Honest to goodness, you could not pay me to go back to being 25 or 30 or even 35! I look at my younger generation and do not envy them their trials and tribulations. I would sing platinum-selling American R&B and soul singer- Lyfe Jennings’ popular song: ‘If I knew then what I know now, I’d be different, I would slow down, I would not be running around; As the world spins round and around, wish I knew then what I know now, I did it to myself, blamed nobody else.’ The lyrics make sense to me.
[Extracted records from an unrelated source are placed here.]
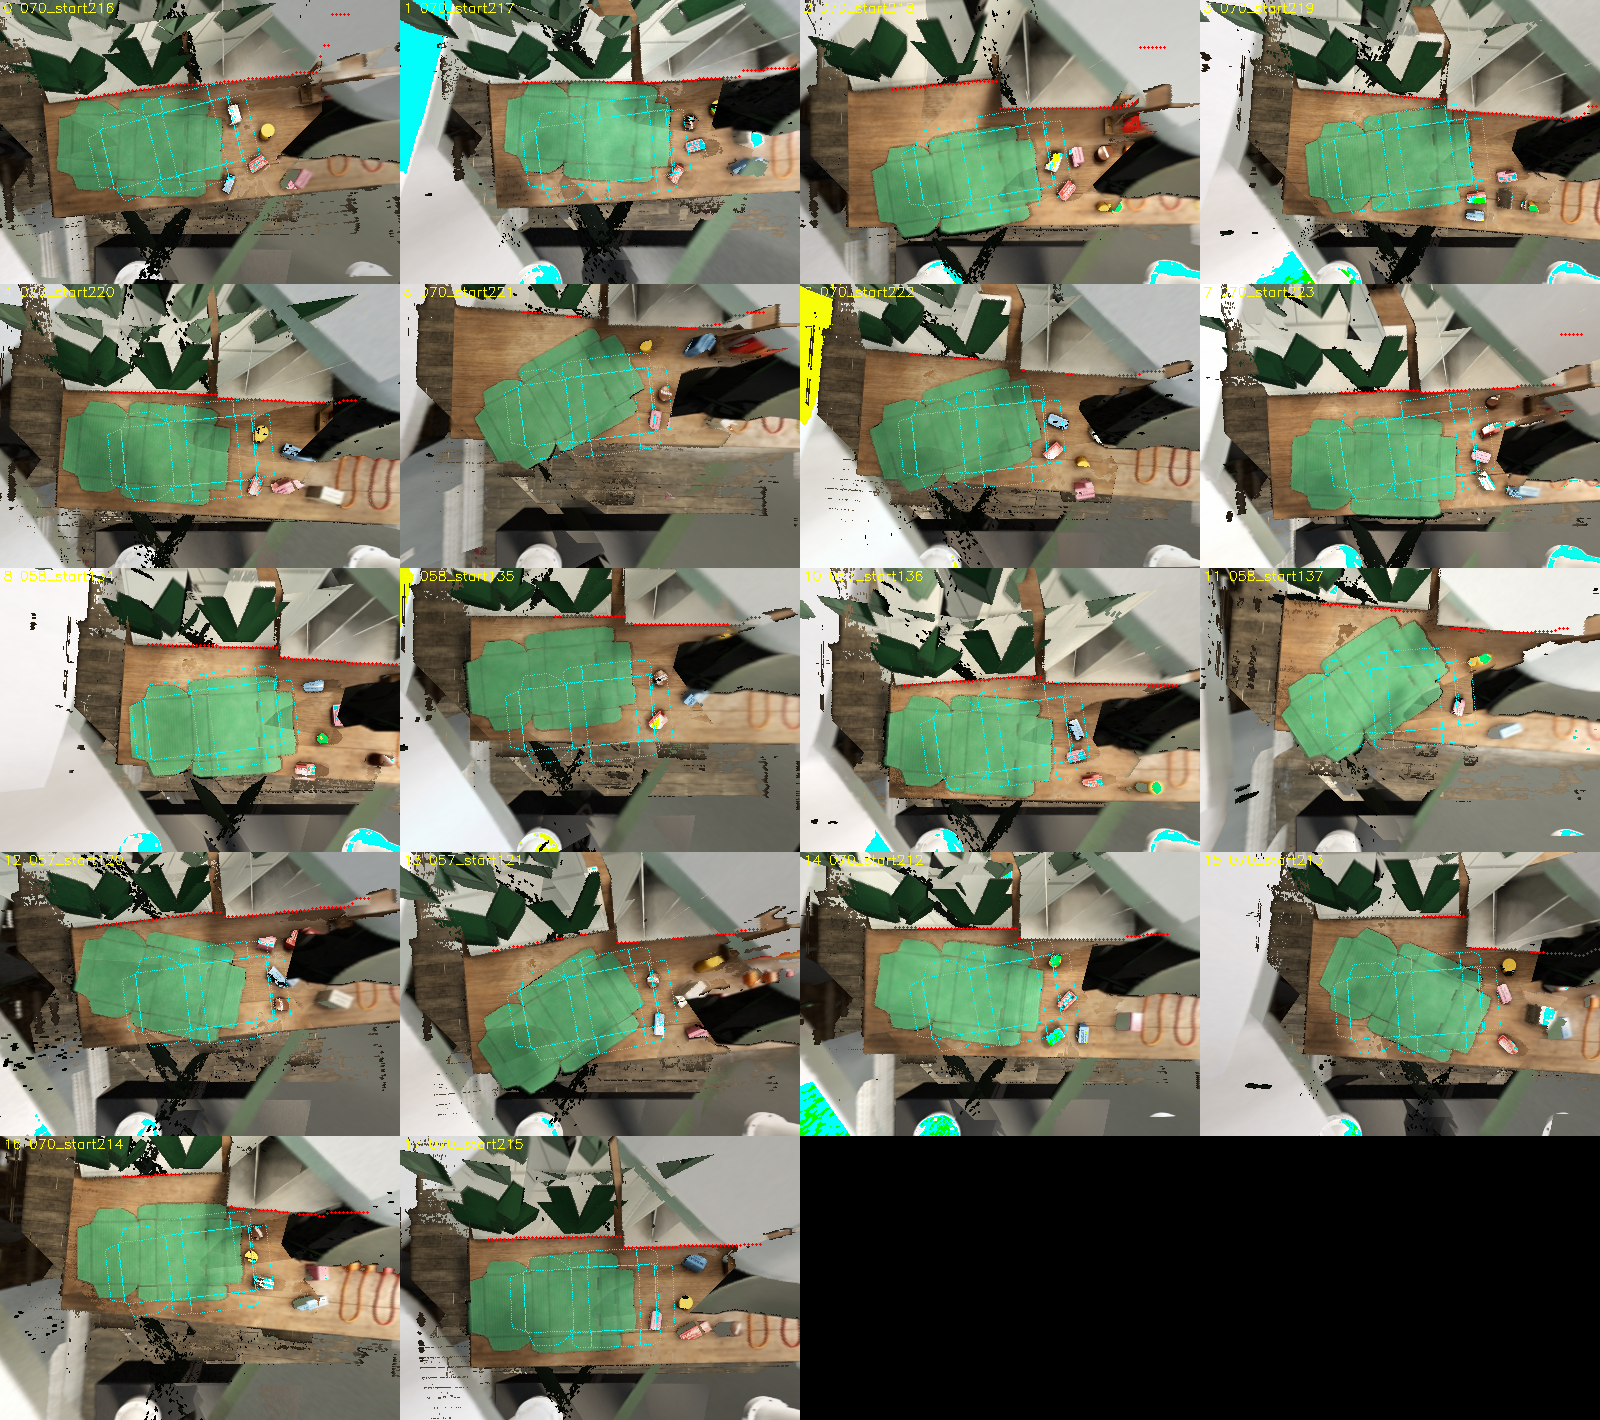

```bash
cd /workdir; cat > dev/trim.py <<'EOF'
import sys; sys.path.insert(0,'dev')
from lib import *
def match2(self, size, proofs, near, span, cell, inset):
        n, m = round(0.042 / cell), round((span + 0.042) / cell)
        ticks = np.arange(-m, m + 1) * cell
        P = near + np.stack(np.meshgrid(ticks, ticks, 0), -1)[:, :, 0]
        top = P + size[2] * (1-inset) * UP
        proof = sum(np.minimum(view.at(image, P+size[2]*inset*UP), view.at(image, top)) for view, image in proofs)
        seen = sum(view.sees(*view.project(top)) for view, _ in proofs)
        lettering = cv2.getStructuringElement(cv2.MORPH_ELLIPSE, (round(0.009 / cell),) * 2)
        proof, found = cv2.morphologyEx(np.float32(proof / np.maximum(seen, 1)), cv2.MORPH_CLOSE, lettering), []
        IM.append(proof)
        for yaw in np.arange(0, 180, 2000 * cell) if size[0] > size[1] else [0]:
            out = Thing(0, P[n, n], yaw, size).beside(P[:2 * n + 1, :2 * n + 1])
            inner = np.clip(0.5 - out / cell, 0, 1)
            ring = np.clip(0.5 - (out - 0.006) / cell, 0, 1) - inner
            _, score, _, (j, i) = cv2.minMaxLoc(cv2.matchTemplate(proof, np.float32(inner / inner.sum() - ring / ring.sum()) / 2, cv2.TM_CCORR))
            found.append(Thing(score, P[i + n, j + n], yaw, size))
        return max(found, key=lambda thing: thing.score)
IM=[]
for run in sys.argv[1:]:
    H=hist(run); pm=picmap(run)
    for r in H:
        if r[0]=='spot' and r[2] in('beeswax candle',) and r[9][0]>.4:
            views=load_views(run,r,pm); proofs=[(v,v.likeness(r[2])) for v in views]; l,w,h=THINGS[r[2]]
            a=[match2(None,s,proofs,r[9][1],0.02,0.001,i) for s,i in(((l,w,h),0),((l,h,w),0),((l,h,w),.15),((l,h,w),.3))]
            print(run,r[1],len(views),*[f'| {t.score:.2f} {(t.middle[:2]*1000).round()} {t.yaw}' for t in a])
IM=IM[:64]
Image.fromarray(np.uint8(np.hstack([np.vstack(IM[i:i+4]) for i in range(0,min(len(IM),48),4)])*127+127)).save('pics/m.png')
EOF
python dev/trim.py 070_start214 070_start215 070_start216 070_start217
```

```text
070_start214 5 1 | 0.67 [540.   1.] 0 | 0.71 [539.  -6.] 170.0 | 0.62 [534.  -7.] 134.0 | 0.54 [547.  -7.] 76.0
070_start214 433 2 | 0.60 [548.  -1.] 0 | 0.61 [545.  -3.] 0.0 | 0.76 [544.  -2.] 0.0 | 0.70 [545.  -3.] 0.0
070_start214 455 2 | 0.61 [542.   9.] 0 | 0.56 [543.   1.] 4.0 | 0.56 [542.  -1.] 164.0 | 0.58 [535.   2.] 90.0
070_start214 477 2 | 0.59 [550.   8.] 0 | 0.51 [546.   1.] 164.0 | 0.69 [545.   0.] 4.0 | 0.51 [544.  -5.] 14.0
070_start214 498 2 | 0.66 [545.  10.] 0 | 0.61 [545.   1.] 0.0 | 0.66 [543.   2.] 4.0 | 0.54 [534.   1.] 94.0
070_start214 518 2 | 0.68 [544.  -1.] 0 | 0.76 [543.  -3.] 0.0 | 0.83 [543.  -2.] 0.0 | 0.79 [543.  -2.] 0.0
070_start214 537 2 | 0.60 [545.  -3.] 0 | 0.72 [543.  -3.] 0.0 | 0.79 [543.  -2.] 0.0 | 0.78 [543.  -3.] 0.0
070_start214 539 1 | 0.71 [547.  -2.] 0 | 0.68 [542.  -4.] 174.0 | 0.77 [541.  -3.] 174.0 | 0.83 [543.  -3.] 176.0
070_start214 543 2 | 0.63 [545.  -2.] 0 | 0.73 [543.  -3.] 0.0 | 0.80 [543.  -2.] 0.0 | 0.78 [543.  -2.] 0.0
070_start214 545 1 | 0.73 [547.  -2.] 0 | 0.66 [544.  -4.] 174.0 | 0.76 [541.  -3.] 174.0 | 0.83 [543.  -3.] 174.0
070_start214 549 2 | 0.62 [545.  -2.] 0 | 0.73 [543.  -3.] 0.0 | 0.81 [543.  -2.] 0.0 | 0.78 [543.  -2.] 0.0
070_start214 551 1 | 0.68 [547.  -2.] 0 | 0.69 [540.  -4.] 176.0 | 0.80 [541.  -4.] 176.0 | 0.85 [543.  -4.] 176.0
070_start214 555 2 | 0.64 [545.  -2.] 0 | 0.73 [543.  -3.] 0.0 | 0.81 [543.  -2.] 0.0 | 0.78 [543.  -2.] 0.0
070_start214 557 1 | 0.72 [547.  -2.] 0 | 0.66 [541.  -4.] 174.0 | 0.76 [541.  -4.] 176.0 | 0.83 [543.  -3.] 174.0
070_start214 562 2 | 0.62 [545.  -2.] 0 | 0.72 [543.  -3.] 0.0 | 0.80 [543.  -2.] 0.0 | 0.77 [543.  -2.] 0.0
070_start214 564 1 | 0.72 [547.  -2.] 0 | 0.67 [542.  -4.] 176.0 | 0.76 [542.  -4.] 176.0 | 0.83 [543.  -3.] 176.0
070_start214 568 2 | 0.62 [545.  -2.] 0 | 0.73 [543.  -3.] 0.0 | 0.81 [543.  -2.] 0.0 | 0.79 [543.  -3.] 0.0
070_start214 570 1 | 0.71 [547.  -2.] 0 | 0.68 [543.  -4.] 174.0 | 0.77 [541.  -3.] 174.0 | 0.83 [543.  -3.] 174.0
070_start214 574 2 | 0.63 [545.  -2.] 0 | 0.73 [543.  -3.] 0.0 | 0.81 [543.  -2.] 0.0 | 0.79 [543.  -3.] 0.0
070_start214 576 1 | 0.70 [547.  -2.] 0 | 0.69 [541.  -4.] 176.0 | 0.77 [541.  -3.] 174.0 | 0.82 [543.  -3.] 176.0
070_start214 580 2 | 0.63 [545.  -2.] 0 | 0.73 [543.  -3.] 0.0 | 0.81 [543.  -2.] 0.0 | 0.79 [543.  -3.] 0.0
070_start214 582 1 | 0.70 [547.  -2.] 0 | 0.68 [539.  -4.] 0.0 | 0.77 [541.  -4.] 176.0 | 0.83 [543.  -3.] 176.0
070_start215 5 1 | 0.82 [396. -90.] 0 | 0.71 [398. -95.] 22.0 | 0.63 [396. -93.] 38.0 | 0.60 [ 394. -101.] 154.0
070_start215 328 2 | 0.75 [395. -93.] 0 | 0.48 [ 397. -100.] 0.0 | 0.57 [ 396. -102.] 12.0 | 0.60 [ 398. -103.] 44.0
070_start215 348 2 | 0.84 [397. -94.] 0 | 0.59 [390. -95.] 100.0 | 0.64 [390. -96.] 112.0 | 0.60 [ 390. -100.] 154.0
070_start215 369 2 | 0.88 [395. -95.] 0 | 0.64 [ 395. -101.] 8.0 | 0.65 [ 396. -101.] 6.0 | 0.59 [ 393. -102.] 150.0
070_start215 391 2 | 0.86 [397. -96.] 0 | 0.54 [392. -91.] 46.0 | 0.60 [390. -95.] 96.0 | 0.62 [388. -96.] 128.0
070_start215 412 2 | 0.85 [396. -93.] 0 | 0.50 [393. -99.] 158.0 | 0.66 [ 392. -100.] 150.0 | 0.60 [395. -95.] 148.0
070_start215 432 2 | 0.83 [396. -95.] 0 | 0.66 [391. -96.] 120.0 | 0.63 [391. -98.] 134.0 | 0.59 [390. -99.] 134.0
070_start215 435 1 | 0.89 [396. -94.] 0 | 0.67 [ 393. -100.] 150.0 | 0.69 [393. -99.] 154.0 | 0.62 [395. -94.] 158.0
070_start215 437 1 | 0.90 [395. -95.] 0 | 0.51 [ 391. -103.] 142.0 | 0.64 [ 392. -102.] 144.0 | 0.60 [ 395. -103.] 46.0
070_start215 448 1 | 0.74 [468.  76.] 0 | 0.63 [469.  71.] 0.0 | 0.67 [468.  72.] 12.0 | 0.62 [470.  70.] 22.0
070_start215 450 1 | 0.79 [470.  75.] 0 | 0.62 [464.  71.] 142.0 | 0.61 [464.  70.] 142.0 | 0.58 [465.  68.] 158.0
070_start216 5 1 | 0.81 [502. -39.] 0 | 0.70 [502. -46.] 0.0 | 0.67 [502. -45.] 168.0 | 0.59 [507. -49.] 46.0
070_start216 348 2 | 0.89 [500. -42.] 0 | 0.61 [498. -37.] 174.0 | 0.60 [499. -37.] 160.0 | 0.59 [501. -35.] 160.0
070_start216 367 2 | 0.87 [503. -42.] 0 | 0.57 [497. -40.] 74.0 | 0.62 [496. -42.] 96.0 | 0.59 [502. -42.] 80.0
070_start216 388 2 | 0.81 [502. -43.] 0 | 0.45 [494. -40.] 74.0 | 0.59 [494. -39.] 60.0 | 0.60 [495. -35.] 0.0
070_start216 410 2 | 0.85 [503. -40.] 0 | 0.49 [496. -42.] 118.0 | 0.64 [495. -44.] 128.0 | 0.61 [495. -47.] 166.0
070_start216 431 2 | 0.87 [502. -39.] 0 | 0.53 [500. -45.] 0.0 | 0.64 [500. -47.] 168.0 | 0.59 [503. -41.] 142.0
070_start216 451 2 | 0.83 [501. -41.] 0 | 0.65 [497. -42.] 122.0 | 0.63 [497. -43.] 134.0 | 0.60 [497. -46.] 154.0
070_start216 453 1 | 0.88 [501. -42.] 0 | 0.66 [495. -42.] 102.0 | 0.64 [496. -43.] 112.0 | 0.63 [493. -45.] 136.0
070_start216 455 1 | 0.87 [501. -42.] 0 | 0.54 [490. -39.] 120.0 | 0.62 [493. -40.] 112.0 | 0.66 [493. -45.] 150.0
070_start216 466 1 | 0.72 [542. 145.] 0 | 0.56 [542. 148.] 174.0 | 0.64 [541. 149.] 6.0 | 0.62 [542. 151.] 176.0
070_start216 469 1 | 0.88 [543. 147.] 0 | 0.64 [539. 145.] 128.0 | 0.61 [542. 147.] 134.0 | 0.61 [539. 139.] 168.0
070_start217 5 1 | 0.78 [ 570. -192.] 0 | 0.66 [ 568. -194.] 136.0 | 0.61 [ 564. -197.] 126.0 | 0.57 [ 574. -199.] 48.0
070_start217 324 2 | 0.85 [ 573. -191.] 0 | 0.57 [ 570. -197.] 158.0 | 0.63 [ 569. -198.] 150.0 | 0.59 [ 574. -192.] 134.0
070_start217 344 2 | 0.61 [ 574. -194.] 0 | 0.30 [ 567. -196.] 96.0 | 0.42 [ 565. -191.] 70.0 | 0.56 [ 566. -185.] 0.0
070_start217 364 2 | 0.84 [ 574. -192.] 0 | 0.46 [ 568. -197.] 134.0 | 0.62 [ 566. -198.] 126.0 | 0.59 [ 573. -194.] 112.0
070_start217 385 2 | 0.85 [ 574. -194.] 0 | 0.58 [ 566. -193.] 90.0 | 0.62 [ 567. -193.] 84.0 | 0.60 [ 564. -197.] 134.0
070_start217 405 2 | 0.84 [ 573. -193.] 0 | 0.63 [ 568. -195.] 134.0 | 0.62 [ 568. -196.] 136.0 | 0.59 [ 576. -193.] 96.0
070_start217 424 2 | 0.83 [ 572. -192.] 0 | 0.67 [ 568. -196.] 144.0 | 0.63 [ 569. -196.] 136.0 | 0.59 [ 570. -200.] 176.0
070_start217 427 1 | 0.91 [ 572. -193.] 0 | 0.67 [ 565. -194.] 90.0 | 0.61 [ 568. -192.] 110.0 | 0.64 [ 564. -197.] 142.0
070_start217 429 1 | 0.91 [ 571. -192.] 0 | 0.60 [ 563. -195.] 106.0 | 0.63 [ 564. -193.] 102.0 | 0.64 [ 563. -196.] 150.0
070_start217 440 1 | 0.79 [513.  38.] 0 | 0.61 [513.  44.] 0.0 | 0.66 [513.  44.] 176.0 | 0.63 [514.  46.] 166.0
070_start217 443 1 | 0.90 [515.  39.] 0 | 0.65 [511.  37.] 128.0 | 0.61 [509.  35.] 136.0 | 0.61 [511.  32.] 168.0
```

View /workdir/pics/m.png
But “to everything there is a season,” and all of the anxiety of college, young adulthood, parenting, career-building, and everything else that goes with finding your way in life are necessary rites of passage. In other words, I’d like to tattoo the serenity prayer (acceptance of what you can’t change, courage to change what you can) on my forehead, or, more to the point, embed the knowledge of it in my heart. But I can’t. I can just be grateful for having done my time, learned my lessons, and found my own way.

It’s really good to be 50 plus. At this stage of life, you know your own mind, you know what you like, and you choose accordingly. You’ll still try new things, of course, but not just because “everybody’s doing it,” because it’s the fashionable activity, or because your significant other thinks it’s important.

Looking ahead

But what about the down side? What about the inevitable slide into old age and infirmity? Well, what about it? In truth, I’m probably more fit today than I was at 25. I don’t agonise over whether to jog for 45 minutes, I just do it. My body and my mind are in fine shape, and I’m not particularly interested in comparing them to anyone else’s, young or old, male or female. I’m just interested in getting out there and using my gifts, whatever they are day-to-day and year-to-year.

So the morale of the story is simple. Reinventing yourself after 50 is an engaging and fascinating journey. Engage in a passionate love affair with every part of your life; embrace, nurture, and develop everything you do. Fall in love with your own future, I guarantee you that’s it’s a fantastic way to live.